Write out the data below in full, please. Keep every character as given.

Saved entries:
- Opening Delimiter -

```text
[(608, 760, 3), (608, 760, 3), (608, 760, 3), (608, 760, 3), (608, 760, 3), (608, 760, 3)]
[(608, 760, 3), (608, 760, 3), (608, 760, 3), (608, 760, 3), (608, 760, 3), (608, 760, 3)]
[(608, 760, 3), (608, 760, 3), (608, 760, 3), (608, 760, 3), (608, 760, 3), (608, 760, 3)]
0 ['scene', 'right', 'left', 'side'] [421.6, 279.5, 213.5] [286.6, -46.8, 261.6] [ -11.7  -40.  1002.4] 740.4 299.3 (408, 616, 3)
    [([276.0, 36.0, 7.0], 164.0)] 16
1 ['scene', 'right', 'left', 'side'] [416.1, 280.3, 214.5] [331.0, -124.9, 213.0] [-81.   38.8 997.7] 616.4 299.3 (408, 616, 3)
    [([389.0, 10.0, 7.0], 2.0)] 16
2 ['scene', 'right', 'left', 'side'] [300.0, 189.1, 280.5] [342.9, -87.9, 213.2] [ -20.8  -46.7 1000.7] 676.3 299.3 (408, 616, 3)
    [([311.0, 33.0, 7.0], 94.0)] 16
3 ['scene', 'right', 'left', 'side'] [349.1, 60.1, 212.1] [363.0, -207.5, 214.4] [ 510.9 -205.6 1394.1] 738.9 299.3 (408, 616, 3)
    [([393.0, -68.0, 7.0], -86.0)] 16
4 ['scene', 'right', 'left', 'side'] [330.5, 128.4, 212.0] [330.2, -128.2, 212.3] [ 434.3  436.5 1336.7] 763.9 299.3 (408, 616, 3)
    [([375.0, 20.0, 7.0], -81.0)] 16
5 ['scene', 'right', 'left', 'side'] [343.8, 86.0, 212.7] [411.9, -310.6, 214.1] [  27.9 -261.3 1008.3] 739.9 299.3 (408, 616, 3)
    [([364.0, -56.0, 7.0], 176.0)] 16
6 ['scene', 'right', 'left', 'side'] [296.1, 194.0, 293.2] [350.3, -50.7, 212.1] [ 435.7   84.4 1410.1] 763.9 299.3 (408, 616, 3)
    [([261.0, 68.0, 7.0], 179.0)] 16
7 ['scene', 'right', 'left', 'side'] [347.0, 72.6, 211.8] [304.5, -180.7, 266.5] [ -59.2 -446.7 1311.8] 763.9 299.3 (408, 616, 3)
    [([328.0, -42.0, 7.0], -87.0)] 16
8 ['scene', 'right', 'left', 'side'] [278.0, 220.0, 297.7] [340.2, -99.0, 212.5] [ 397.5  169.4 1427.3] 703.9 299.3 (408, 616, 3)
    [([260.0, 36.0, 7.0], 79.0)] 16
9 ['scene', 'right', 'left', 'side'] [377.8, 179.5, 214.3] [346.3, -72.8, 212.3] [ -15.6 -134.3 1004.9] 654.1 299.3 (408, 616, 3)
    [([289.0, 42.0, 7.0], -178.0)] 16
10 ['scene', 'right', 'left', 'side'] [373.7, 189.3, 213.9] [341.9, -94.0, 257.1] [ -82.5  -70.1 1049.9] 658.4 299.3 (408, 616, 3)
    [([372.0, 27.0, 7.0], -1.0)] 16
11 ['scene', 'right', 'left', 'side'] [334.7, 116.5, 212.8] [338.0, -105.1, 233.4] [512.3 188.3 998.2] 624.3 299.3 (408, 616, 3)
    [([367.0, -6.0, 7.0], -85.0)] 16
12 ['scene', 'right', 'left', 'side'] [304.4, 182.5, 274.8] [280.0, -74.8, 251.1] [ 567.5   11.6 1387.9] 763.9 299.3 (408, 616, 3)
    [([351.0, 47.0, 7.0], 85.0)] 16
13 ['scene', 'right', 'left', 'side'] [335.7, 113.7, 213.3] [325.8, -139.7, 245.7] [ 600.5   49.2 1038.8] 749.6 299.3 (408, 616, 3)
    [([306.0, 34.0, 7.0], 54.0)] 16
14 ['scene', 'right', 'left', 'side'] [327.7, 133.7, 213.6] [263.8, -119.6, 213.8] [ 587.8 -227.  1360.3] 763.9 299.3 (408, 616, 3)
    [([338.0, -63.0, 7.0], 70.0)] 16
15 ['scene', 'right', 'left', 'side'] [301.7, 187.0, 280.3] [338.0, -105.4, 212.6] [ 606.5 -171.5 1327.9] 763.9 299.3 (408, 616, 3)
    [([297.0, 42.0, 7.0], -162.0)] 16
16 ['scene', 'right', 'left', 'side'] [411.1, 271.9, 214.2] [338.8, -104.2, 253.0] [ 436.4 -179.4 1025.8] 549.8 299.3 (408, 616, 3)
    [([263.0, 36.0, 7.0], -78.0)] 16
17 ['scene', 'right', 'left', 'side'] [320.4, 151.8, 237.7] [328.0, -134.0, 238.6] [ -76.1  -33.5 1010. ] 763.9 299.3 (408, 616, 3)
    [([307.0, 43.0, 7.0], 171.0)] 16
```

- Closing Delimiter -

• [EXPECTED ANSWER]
```text
[(608, 760, 3), (608, 760, 3), (608, 760, 3), (608, 760, 3), (608, 760, 3), (608, 760, 3)]
[(608, 760, 3), (608, 760, 3), (608, 760, 3), (608, 760, 3), (608, 760, 3), (608, 760, 3)]
[(608, 760, 3), (608, 760, 3), (608, 760, 3), (608, 760, 3), (608, 760, 3), (608, 760, 3)]
0 ['scene', 'right', 'left', 'side'] [421.6, 279.5, 213.5] [286.6, -46.8, 261.6] [ -11.7  -40.  1002.4] 740.4 299.3 (408, 616, 3)
    [([276.0, 36.0, 7.0], 164.0)] 16
1 ['scene', 'right', 'left', 'side'] [416.1, 280.3, 214.5] [331.0, -124.9, 213.0] [-81.   38.8 997.7] 616.4 299.3 (408, 616, 3)
    [([389.0, 10.0, 7.0], 2.0)] 16
2 ['scene', 'right', 'left', 'side'] [300.0, 189.1, 280.5] [342.9, -87.9, 213.2] [ -20.8  -46.7 1000.7] 676.3 299.3 (408, 616, 3)
    [([311.0, 33.0, 7.0], 94.0)] 16
3 ['scene', 'right', 'left', 'side'] [349.1, 60.1, 212.1] [363.0, -207.5, 214.4] [ 510.9 -205.6 1394.1] 738.9 299.3 (408, 616, 3)
    [([393.0, -68.0, 7.0], -86.0)] 16
4 ['scene', 'right', 'left', 'side'] [330.5, 128.4, 212.0] [330.2, -128.2, 212.3] [ 434.3  436.5 1336.7] 763.9 299.3 (408, 616, 3)
    [([375.0, 20.0, 7.0], -81.0)] 16
5 ['scene', 'right', 'left', 'side'] [343.8, 86.0, 212.7] [411.9, -310.6, 214.1] [  27.9 -261.3 1008.3] 739.9 299.3 (408, 616, 3)
    [([364.0, -56.0, 7.0], 176.0)] 16
6 ['scene', 'right', 'left', 'side'] [296.1, 194.0, 293.2] [350.3, -50.7, 212.1] [ 435.7   84.4 1410.1] 763.9 299.3 (408, 616, 3)
    [([261.0, 68.0, 7.0], 179.0)] 16
7 ['scene', 'right', 'left', 'side'] [347.0, 72.6, 211.8] [304.5, -180.7, 266.5] [ -59.2 -446.7 1311.8] 763.9 299.3 (408, 616, 3)
    [([328.0, -42.0, 7.0], -87.0)] 16
8 ['scene', 'right', 'left', 'side'] [278.0, 220.0, 297.7] [340.2, -99.0, 212.5] [ 397.5  169.4 1427.3] 703.9 299.3 (408, 616, 3)
    [([260.0, 36.0, 7.0], 79.0)] 16
9 ['scene', 'right', 'left', 'side'] [377.8, 179.5, 214.3] [346.3, -72.8, 212.3] [ -15.6 -134.3 1004.9] 654.1 299.3 (408, 616, 3)
    [([289.0, 42.0, 7.0], -178.0)] 16
10 ['scene', 'right', 'left', 'side'] [373.7, 189.3, 213.9] [341.9, -94.0, 257.1] [ -82.5  -70.1 1049.9] 658.4 299.3 (408, 616, 3)
    [([372.0, 27.0, 7.0], -1.0)] 16
11 ['scene', 'right', 'left', 'side'] [334.7, 116.5, 212.8] [338.0, -105.1, 233.4] [512.3 188.3 998.2] 624.3 299.3 (408, 616, 3)
    [([367.0, -6.0, 7.0], -85.0)] 16
12 ['scene', 'right', 'left', 'side'] [304.4, 182.5, 274.8] [280.0, -74.8, 251.1] [ 567.5   11.6 1387.9] 763.9 299.3 (408, 616, 3)
    [([351.0, 47.0, 7.0], 85.0)] 16
13 ['scene', 'right', 'left', 'side'] [335.7, 113.7, 213.3] [325.8, -139.7, 245.7] [ 600.5   49.2 1038.8] 749.6 299.3 (408, 616, 3)
    [([306.0, 34.0, 7.0], 54.0)] 16
14 ['scene', 'right', 'left', 'side'] [327.7, 133.7, 213.6] [263.8, -119.6, 213.8] [ 587.8 -227.  1360.3] 763.9 299.3 (408, 616, 3)
    [([338.0, -63.0, 7.0], 70.0)] 16
15 ['scene', 'right', 'left', 'side'] [301.7, 187.0, 280.3] [338.0, -105.4, 212.6] [ 606.5 -171.5 1327.9] 763.9 299.3 (408, 616, 3)
    [([297.0, 42.0, 7.0], -162.0)] 16
16 ['scene', 'right', 'left', 'side'] [411.1, 271.9, 214.2] [338.8, -104.2, 253.0] [ 436.4 -179.4 1025.8] 549.8 299.3 (408, 616, 3)
    [([263.0, 36.0, 7.0], -78.0)] 16
17 ['scene', 'right', 'left', 'side'] [320.4, 151.8, 237.7] [328.0, -134.0, 238.6] [ -76.1  -33.5 1010. ] 763.9 299.3 (408, 616, 3)
    [([307.0, 43.0, 7.0], 171.0)] 16
```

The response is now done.